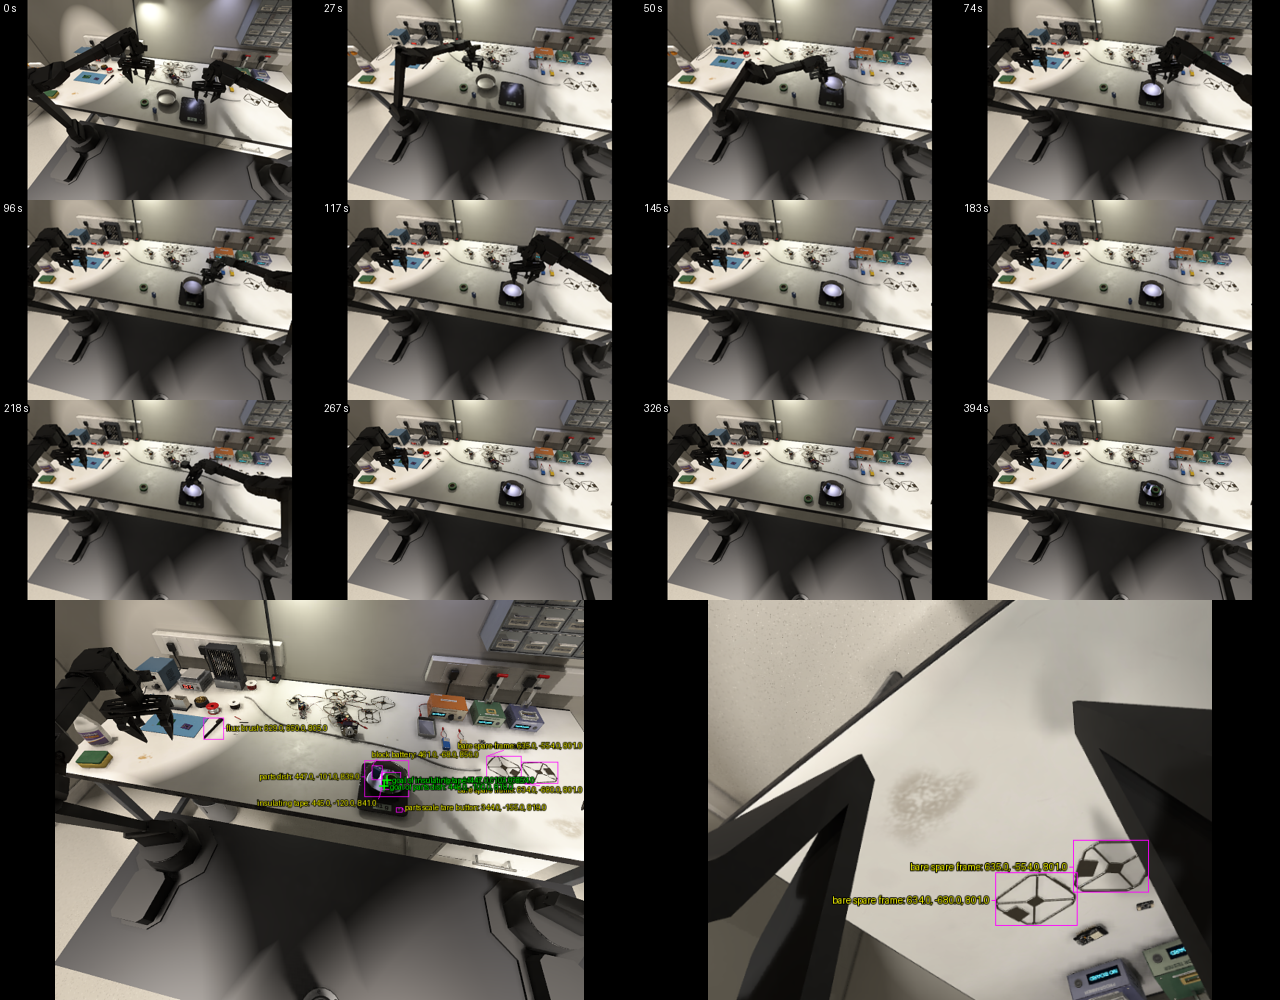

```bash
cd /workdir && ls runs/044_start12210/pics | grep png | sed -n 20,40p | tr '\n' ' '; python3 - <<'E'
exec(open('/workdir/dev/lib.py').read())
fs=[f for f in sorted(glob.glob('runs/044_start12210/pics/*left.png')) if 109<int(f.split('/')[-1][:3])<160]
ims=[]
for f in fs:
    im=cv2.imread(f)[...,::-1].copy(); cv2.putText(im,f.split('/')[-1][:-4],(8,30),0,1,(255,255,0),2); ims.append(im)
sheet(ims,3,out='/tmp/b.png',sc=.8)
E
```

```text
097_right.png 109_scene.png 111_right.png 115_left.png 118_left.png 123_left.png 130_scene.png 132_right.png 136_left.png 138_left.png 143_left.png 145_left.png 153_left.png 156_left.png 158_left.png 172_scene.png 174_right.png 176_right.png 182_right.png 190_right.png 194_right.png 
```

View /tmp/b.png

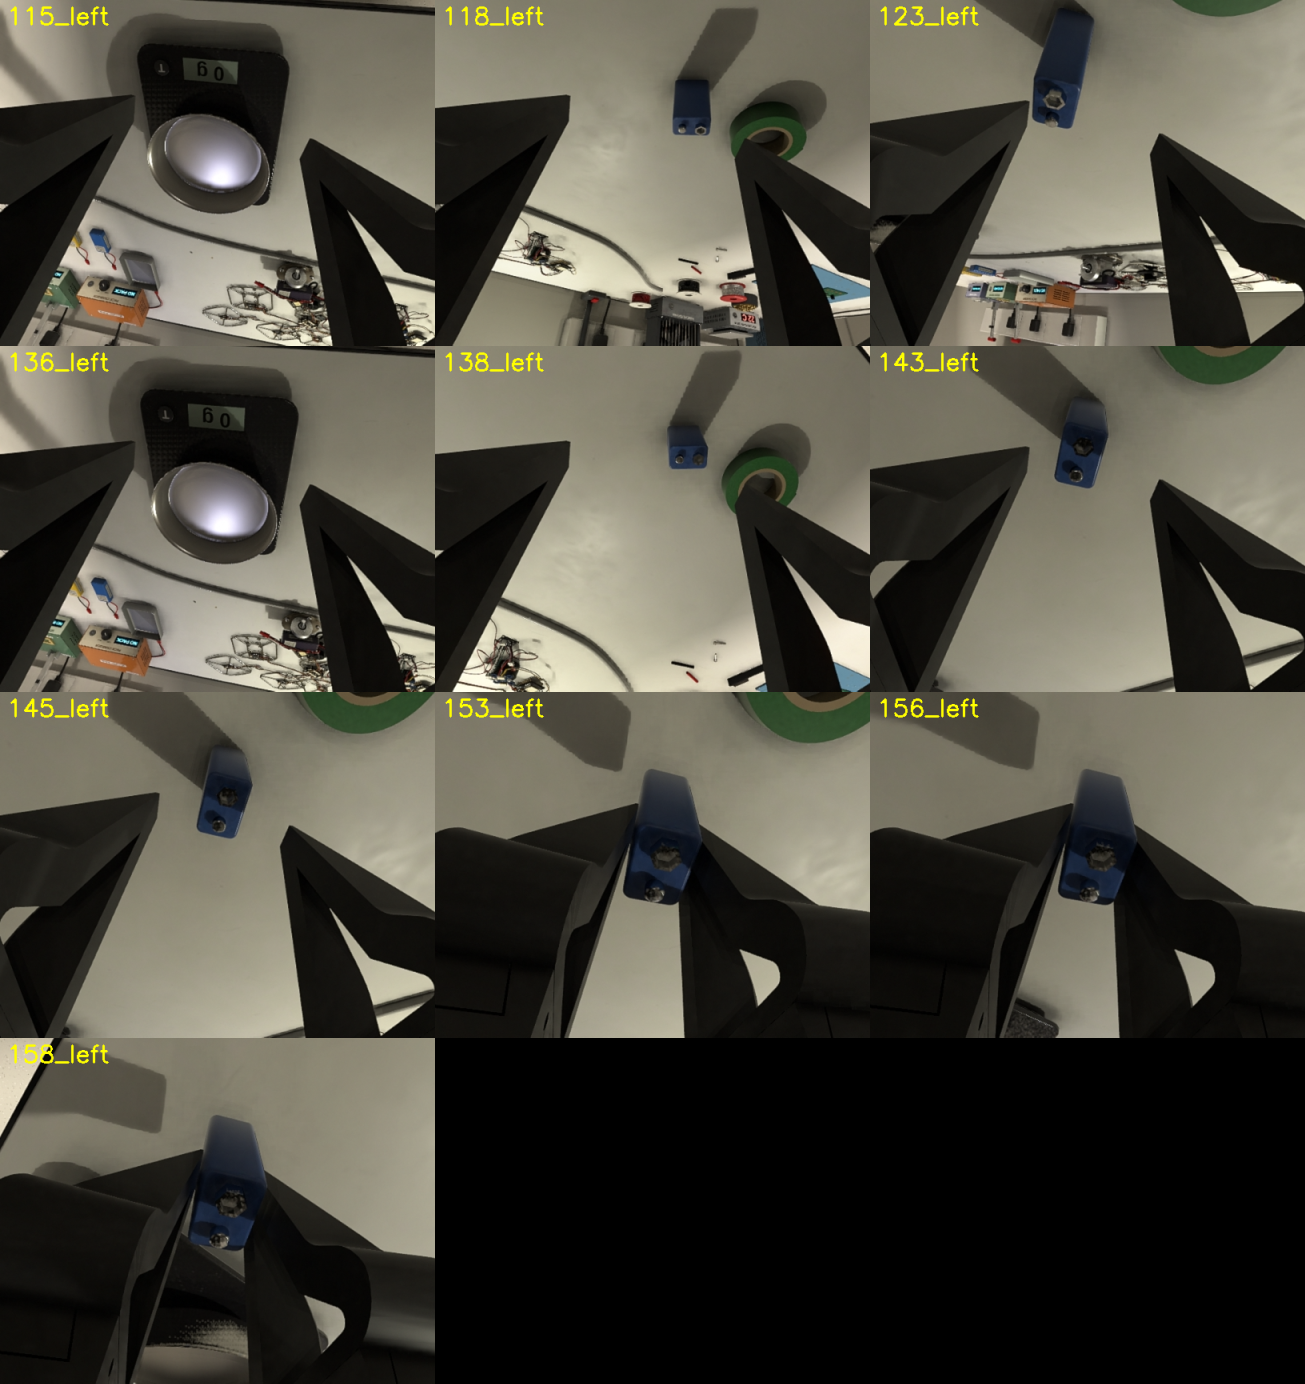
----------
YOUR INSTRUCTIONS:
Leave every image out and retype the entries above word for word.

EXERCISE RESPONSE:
```bash
cd /workdir && ls runs/044_start12210/pics | grep png | sed -n 20,40p | tr '\n' ' '; python3 - <<'E'
exec(open('/workdir/dev/lib.py').read())
fs=[f for f in sorted(glob.glob('runs/044_start12210/pics/*left.png')) if 109<int(f.split('/')[-1][:3])<160]
ims=[]
for f in fs:
    im=cv2.imread(f)[...,::-1].copy(); cv2.putText(im,f.split('/')[-1][:-4],(8,30),0,1,(255,255,0),2); ims.append(im)
sheet(ims,3,out='/tmp/b.png',sc=.8)
E
```

```text
097_right.png 109_scene.png 111_right.png 115_left.png 118_left.png 123_left.png 130_scene.png 132_right.png 136_left.png 138_left.png 143_left.png 145_left.png 153_left.png 156_left.png 158_left.png 172_scene.png 174_right.png 176_right.png 182_right.png 190_right.png 194_right.png 
```

View /tmp/b.png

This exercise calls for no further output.